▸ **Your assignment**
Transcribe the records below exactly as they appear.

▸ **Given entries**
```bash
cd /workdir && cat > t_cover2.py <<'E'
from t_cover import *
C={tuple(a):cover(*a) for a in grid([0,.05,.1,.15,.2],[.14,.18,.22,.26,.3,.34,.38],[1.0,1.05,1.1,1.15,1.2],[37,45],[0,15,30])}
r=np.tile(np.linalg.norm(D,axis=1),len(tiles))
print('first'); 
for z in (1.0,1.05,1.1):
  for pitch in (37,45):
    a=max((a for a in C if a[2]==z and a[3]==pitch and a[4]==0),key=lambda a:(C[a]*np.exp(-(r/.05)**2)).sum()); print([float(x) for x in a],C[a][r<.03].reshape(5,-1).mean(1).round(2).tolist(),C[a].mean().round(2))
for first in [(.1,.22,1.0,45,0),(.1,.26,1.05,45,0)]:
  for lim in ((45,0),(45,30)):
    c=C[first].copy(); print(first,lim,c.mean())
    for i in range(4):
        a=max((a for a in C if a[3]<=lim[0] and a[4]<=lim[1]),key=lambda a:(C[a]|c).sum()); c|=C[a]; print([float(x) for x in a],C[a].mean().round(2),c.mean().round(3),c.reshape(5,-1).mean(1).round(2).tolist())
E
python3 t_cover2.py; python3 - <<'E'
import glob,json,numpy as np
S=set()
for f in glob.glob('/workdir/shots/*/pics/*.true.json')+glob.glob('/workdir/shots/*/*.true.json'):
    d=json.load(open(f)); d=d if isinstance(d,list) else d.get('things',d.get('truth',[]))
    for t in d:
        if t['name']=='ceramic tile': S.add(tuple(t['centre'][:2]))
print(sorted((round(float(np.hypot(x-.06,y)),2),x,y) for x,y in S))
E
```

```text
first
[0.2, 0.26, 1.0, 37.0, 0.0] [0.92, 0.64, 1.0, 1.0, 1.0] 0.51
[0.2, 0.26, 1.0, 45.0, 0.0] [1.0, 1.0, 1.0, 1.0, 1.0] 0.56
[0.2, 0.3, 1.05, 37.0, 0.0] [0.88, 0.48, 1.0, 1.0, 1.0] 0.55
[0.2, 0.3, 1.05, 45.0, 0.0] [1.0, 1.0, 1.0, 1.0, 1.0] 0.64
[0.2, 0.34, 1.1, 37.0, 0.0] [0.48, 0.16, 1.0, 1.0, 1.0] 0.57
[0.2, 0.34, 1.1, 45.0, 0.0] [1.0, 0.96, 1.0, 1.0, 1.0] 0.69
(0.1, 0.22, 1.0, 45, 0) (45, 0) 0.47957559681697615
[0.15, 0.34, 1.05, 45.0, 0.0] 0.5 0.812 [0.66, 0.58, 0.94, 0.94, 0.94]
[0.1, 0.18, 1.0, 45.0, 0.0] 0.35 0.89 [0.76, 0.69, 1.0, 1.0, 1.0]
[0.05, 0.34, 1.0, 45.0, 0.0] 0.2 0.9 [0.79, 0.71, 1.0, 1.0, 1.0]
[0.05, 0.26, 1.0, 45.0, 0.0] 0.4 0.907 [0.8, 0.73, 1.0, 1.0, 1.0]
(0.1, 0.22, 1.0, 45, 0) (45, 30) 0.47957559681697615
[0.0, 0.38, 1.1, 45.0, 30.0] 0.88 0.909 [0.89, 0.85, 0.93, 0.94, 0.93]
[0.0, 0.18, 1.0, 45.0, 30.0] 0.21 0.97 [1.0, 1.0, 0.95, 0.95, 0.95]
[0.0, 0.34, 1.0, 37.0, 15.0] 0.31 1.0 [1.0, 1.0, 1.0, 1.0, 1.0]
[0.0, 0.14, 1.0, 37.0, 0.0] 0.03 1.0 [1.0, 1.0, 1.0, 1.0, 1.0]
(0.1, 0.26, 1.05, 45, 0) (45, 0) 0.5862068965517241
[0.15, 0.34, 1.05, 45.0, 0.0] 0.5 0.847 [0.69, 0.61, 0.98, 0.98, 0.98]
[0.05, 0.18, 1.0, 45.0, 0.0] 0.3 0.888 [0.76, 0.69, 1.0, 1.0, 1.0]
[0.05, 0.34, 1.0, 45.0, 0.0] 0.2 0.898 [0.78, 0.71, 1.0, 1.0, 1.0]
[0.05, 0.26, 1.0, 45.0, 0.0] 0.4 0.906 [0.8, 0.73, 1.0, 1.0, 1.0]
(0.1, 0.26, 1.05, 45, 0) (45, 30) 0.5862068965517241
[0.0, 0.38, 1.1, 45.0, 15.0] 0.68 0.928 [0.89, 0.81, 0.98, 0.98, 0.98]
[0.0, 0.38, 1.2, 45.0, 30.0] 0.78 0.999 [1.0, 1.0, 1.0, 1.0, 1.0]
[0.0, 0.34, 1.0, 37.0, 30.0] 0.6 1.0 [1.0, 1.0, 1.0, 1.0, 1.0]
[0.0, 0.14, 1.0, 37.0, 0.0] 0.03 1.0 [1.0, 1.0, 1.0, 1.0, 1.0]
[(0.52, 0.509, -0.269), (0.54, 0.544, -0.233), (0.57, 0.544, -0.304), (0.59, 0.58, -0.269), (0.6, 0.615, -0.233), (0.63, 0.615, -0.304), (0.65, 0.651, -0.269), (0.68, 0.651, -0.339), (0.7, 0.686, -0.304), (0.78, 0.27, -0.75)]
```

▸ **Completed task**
```bash
cd /workdir && cat > t_cover2.py <<'E'
from t_cover import *
C={tuple(a):cover(*a) for a in grid([0,.05,.1,.15,.2],[.14,.18,.22,.26,.3,.34,.38],[1.0,1.05,1.1,1.15,1.2],[37,45],[0,15,30])}
r=np.tile(np.linalg.norm(D,axis=1),len(tiles))
print('first'); 
for z in (1.0,1.05,1.1):
  for pitch in (37,45):
    a=max((a for a in C if a[2]==z and a[3]==pitch and a[4]==0),key=lambda a:(C[a]*np.exp(-(r/.05)**2)).sum()); print([float(x) for x in a],C[a][r<.03].reshape(5,-1).mean(1).round(2).tolist(),C[a].mean().round(2))
for first in [(.1,.22,1.0,45,0),(.1,.26,1.05,45,0)]:
  for lim in ((45,0),(45,30)):
    c=C[first].copy(); print(first,lim,c.mean())
    for i in range(4):
        a=max((a for a in C if a[3]<=lim[0] and a[4]<=lim[1]),key=lambda a:(C[a]|c).sum()); c|=C[a]; print([float(x) for x in a],C[a].mean().round(2),c.mean().round(3),c.reshape(5,-1).mean(1).round(2).tolist())
E
python3 t_cover2.py; python3 - <<'E'
import glob,json,numpy as np
S=set()
for f in glob.glob('/workdir/shots/*/pics/*.true.json')+glob.glob('/workdir/shots/*/*.true.json'):
    d=json.load(open(f)); d=d if isinstance(d,list) else d.get('things',d.get('truth',[]))
    for t in d:
        if t['name']=='ceramic tile': S.add(tuple(t['centre'][:2]))
print(sorted((round(float(np.hypot(x-.06,y)),2),x,y) for x,y in S))
E
```

```text
first
[0.2, 0.26, 1.0, 37.0, 0.0] [0.92, 0.64, 1.0, 1.0, 1.0] 0.51
[0.2, 0.26, 1.0, 45.0, 0.0] [1.0, 1.0, 1.0, 1.0, 1.0] 0.56
[0.2, 0.3, 1.05, 37.0, 0.0] [0.88, 0.48, 1.0, 1.0, 1.0] 0.55
[0.2, 0.3, 1.05, 45.0, 0.0] [1.0, 1.0, 1.0, 1.0, 1.0] 0.64
[0.2, 0.34, 1.1, 37.0, 0.0] [0.48, 0.16, 1.0, 1.0, 1.0] 0.57
[0.2, 0.34, 1.1, 45.0, 0.0] [1.0, 0.96, 1.0, 1.0, 1.0] 0.69
(0.1, 0.22, 1.0, 45, 0) (45, 0) 0.47957559681697615
[0.15, 0.34, 1.05, 45.0, 0.0] 0.5 0.812 [0.66, 0.58, 0.94, 0.94, 0.94]
[0.1, 0.18, 1.0, 45.0, 0.0] 0.35 0.89 [0.76, 0.69, 1.0, 1.0, 1.0]
[0.05, 0.34, 1.0, 45.0, 0.0] 0.2 0.9 [0.79, 0.71, 1.0, 1.0, 1.0]
[0.05, 0.26, 1.0, 45.0, 0.0] 0.4 0.907 [0.8, 0.73, 1.0, 1.0, 1.0]
(0.1, 0.22, 1.0, 45, 0) (45, 30) 0.47957559681697615
[0.0, 0.38, 1.1, 45.0, 30.0] 0.88 0.909 [0.89, 0.85, 0.93, 0.94, 0.93]
[0.0, 0.18, 1.0, 45.0, 30.0] 0.21 0.97 [1.0, 1.0, 0.95, 0.95, 0.95]
[0.0, 0.34, 1.0, 37.0, 15.0] 0.31 1.0 [1.0, 1.0, 1.0, 1.0, 1.0]
[0.0, 0.14, 1.0, 37.0, 0.0] 0.03 1.0 [1.0, 1.0, 1.0, 1.0, 1.0]
(0.1, 0.26, 1.05, 45, 0) (45, 0) 0.5862068965517241
[0.15, 0.34, 1.05, 45.0, 0.0] 0.5 0.847 [0.69, 0.61, 0.98, 0.98, 0.98]
[0.05, 0.18, 1.0, 45.0, 0.0] 0.3 0.888 [0.76, 0.69, 1.0, 1.0, 1.0]
[0.05, 0.34, 1.0, 45.0, 0.0] 0.2 0.898 [0.78, 0.71, 1.0, 1.0, 1.0]
[0.05, 0.26, 1.0, 45.0, 0.0] 0.4 0.906 [0.8, 0.73, 1.0, 1.0, 1.0]
(0.1, 0.26, 1.05, 45, 0) (45, 30) 0.5862068965517241
[0.0, 0.38, 1.1, 45.0, 15.0] 0.68 0.928 [0.89, 0.81, 0.98, 0.98, 0.98]
[0.0, 0.38, 1.2, 45.0, 30.0] 0.78 0.999 [1.0, 1.0, 1.0, 1.0, 1.0]
[0.0, 0.34, 1.0, 37.0, 30.0] 0.6 1.0 [1.0, 1.0, 1.0, 1.0, 1.0]
[0.0, 0.14, 1.0, 37.0, 0.0] 0.03 1.0 [1.0, 1.0, 1.0, 1.0, 1.0]
[(0.52, 0.509, -0.269), (0.54, 0.544, -0.233), (0.57, 0.544, -0.304), (0.59, 0.58, -0.269), (0.6, 0.615, -0.233), (0.63, 0.615, -0.304), (0.65, 0.651, -0.269), (0.68, 0.651, -0.339), (0.7, 0.686, -0.304), (0.78, 0.27, -0.75)]
```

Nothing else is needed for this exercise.